Another study the VQR highlights focused on whether a jury found someone guilty, not whether they sentenced him to death. That study showed that black defendants weren't disproportionately likely to get convicted, as long as their juries were diverse:

between 2000 and 2010 all-white juries in Florida were 16 percent more likely to convict black defendants than white defendants, and that the conviction gap was "nearly eliminated" when the jury pool included at least one black member.

It's possible that both are true. A diverse jury might not be any more likely to find black defendants guilty than white ones, but once they're convicted, the jury might still be more likely to sentence black defendants to death.

Research conducted by psychologist Jennifer Eberhardt, who won a 2014 Macarthur Fellowship for her work on race and the criminal justice system, shows how the deeply rooted "implicit bias" association of blackness with criminality affects death penalty cases. One study she conducted looked at the facial features of death penalty defendants, and found that "the more stereotypically black a person's physical features are perceived to be, the more that person is perceived as a criminal.… Even in death penalty cases, the perceived blackness of a defendant is related to sentencing: the more black, the more deathworthy."

So both in theory and in the context of a specific case, there's evidence that white support for the death penalty is partly due to implicit bias against black defendants.
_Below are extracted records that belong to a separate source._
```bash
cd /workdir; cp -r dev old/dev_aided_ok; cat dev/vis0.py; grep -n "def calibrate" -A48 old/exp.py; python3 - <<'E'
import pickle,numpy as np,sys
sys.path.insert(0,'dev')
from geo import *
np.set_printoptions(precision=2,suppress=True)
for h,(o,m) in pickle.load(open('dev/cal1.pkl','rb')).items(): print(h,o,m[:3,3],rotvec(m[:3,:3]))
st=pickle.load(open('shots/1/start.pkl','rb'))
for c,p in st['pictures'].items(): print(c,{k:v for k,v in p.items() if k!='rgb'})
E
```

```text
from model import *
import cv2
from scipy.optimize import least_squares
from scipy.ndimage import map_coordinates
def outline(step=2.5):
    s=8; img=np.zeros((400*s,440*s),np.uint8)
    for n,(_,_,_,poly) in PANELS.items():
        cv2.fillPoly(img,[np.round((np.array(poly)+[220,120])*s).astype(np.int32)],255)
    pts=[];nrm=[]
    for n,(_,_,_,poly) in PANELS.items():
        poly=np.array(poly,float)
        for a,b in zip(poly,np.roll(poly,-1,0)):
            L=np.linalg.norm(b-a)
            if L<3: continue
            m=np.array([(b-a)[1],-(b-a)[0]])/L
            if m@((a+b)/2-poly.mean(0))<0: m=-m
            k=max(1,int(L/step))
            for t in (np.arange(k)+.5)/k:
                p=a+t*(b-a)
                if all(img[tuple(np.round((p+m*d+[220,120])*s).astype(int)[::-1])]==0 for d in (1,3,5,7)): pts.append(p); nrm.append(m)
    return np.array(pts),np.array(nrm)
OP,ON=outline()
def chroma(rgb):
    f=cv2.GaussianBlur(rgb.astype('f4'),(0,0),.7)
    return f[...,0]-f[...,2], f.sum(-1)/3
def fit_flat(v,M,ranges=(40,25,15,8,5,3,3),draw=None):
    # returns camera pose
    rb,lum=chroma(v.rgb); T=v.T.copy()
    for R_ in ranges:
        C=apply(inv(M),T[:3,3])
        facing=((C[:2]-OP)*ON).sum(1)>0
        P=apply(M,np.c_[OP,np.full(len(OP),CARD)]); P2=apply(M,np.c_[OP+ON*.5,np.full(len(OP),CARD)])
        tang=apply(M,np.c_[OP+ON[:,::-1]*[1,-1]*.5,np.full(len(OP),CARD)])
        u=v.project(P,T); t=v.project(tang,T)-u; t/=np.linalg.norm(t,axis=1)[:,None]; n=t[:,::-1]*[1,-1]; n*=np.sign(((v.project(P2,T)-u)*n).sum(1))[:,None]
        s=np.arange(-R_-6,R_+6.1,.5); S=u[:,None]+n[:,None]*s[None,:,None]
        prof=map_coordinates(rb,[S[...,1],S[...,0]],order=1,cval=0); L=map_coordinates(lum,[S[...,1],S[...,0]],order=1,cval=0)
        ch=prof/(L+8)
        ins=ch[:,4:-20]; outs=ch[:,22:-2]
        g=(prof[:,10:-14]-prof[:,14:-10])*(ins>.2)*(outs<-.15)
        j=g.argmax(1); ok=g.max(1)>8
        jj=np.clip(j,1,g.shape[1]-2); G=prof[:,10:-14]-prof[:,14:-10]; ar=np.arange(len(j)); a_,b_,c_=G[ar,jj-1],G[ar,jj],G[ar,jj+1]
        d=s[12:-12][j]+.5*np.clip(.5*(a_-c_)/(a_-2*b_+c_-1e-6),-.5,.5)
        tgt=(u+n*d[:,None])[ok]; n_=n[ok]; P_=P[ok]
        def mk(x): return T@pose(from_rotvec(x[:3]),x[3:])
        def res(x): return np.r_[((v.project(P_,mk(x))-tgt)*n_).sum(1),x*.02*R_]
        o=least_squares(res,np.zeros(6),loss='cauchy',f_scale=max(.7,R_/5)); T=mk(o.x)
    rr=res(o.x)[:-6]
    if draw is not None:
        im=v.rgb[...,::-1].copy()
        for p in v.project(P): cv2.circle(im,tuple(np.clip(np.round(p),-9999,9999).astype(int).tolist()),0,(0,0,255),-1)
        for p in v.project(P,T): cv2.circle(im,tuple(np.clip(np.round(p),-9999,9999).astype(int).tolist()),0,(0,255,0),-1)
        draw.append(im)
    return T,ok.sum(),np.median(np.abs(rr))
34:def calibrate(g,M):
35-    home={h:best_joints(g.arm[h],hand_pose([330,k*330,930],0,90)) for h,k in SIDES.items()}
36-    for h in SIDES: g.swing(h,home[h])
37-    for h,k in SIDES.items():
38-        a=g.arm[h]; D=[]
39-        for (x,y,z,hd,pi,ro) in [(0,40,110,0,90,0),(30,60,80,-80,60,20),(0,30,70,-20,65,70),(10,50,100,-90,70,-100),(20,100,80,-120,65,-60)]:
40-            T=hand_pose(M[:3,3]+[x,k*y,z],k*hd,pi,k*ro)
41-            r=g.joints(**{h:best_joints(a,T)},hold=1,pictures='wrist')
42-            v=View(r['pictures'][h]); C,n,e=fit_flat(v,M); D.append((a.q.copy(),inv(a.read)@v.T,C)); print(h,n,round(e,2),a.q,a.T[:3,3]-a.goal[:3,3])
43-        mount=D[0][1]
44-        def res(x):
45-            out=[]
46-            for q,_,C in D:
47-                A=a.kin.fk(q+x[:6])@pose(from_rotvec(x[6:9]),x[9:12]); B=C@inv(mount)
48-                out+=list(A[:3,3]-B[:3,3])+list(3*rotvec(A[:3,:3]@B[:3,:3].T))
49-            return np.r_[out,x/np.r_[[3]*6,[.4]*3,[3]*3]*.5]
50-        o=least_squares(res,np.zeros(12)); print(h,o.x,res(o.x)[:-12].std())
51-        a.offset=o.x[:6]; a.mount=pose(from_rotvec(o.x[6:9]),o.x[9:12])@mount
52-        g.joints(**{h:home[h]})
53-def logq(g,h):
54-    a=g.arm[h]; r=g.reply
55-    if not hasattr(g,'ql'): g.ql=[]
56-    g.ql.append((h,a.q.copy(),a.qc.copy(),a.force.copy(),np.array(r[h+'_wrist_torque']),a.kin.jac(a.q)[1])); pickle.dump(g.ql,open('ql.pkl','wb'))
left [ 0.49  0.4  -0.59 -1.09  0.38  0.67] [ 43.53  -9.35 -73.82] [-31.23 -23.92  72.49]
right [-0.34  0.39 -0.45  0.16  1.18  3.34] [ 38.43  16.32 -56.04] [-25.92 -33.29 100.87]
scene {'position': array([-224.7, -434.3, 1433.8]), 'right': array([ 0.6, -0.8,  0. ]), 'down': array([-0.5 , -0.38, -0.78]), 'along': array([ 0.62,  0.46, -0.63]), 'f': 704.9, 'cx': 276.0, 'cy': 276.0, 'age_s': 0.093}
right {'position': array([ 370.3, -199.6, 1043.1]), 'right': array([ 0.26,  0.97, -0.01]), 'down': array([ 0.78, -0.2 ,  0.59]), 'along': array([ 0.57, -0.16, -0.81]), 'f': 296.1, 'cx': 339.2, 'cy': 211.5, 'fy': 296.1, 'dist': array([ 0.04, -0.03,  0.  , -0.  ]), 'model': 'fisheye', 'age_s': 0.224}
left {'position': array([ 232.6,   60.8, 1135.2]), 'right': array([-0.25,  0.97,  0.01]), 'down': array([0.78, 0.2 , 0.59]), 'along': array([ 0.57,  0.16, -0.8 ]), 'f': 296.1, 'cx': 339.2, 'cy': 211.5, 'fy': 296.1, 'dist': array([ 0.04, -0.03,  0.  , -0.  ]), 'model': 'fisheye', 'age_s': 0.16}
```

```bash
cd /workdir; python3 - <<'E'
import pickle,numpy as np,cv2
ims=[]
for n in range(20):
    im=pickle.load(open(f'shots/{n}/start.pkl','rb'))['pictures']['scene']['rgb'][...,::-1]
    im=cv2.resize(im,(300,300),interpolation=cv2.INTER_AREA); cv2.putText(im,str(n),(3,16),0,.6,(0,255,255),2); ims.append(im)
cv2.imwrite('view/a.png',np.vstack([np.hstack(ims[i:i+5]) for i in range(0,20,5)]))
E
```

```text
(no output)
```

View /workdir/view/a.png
In the jury room, it's possible that black jurors could be a check on the implicit bias of white ones. But African Americans are disproportionately excluded from the jury room.

5) Statistics are the only way to show these phenomena are widespread, but it's impossible to use statistics to challenge an individual ruling or case

Judge Greg Weeks

Judge Greg Weeks heard the cases of several inmates who were challenging their death sentences under North Carolina's Racial Justice Act. (Shawn Rocco/Raleigh News & Observer/MCT)
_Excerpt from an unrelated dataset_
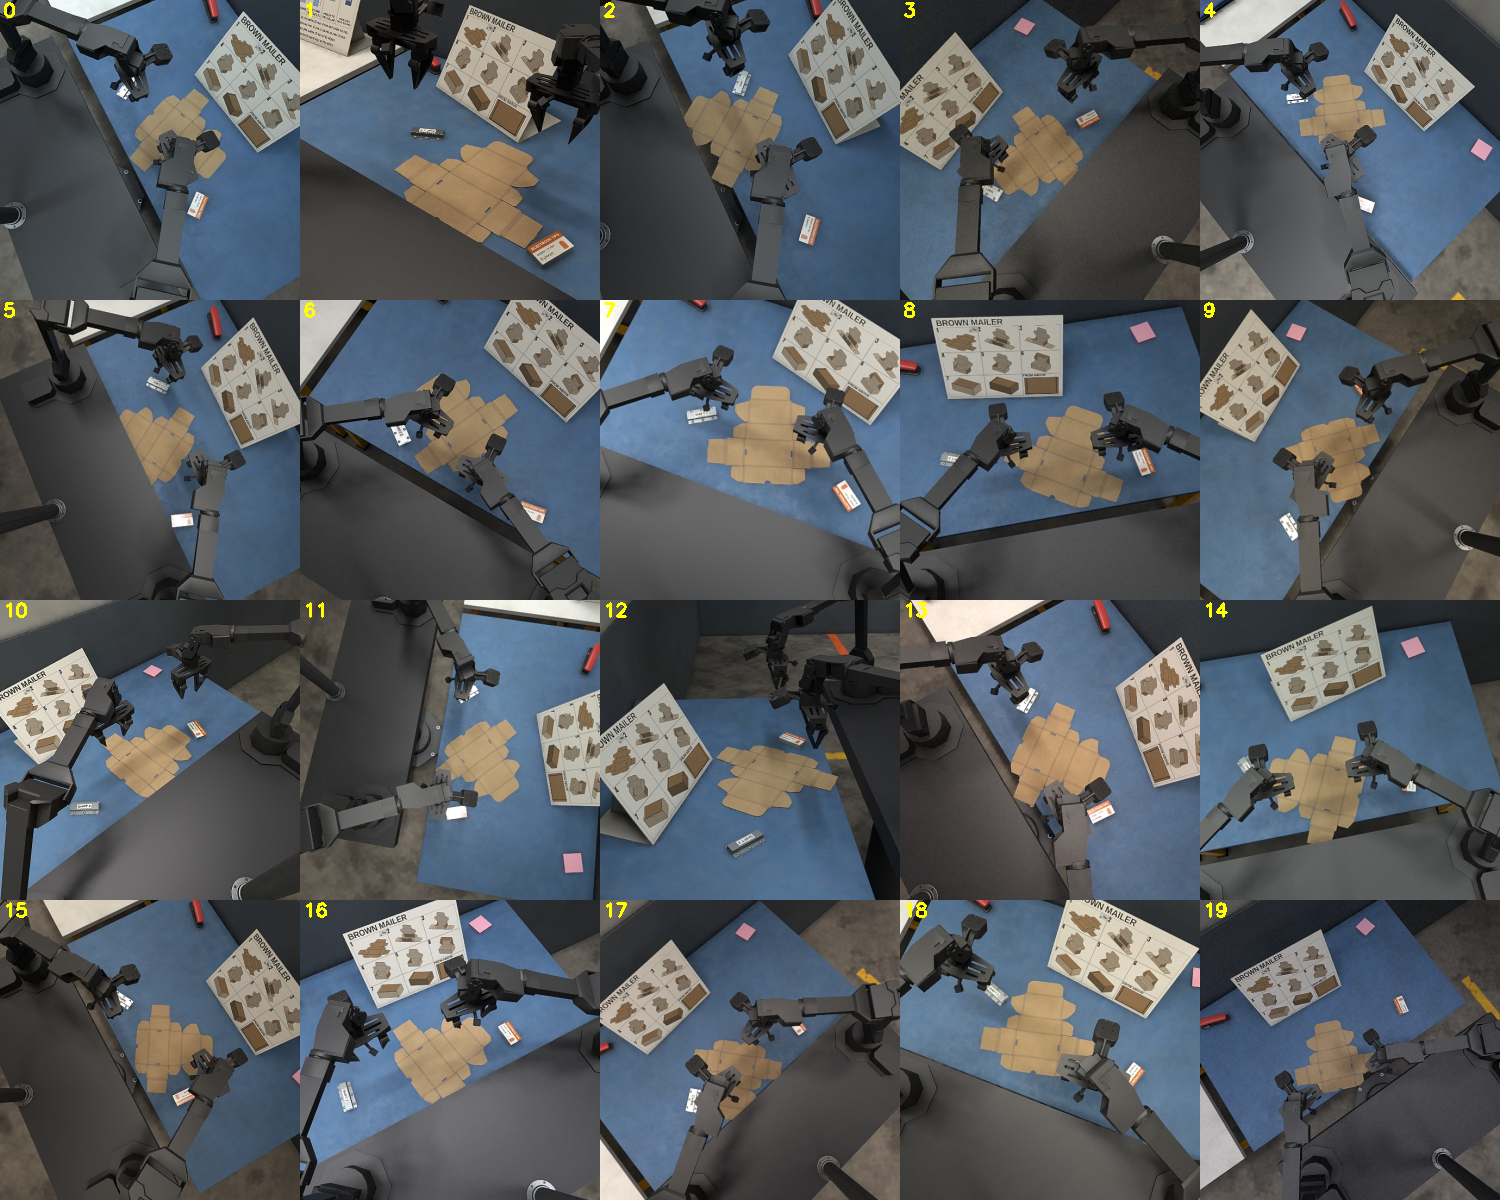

The problem that North Carolina ran into in implementing its Racial Justice Act is that once the state collected statistics about jury selection, it had to figure out how those statistics related to individual cases. And as one opponent of the law said, the Constitution strictly requires judges to look at each case on the merits. That makes it very hard to set rules for an individual case based on a general phenomenon. From the VQR:

"The problem is, constitutionally, we can't use statistics when picking a jury," said Silver, one of the few black prosecutors in the state. "You're evaluating the jurors on the statistics. So in a very real sense the only way to remedy that is to have proper statistics. But to remedy by proper statistics is per se unconstitutional. Thus there is no way to comply with the statute."

This sort of thing is generally an obstacle that policymakers run into when they're trying to fix problems of systemic bias. Juries in death penalty cases aren't racially skewed because prosecutors are individually, deliberately racist — or if they are, as the training document shows, they've learned how to cover their tracks. The death penalty's race problem is that a bunch of overlapping phenomena, which look neutral in any particular case, add up to a general disparity in who's represented on juries and who's sentenced to death. It's only possible to see that disparity once you zoom out to the level of statistics or aggregate research. But those statistics don't say much about what to do in an individual case — where, again, bias isn't immediately apparent.

North Carolina's law was eventually watered down. Under the rewritten law, any defendant who wanted to get on death row would have to prove racism had been a factor in his particular trial. Then, even the watered-down version got repealed once Republicans took over the state legislature in 2013.

But even if North Carolina's law didn't turn out to be the solution to the death penalty's race problem, it's the reason that we know the problem exists. The data it uncovered can't be repealed.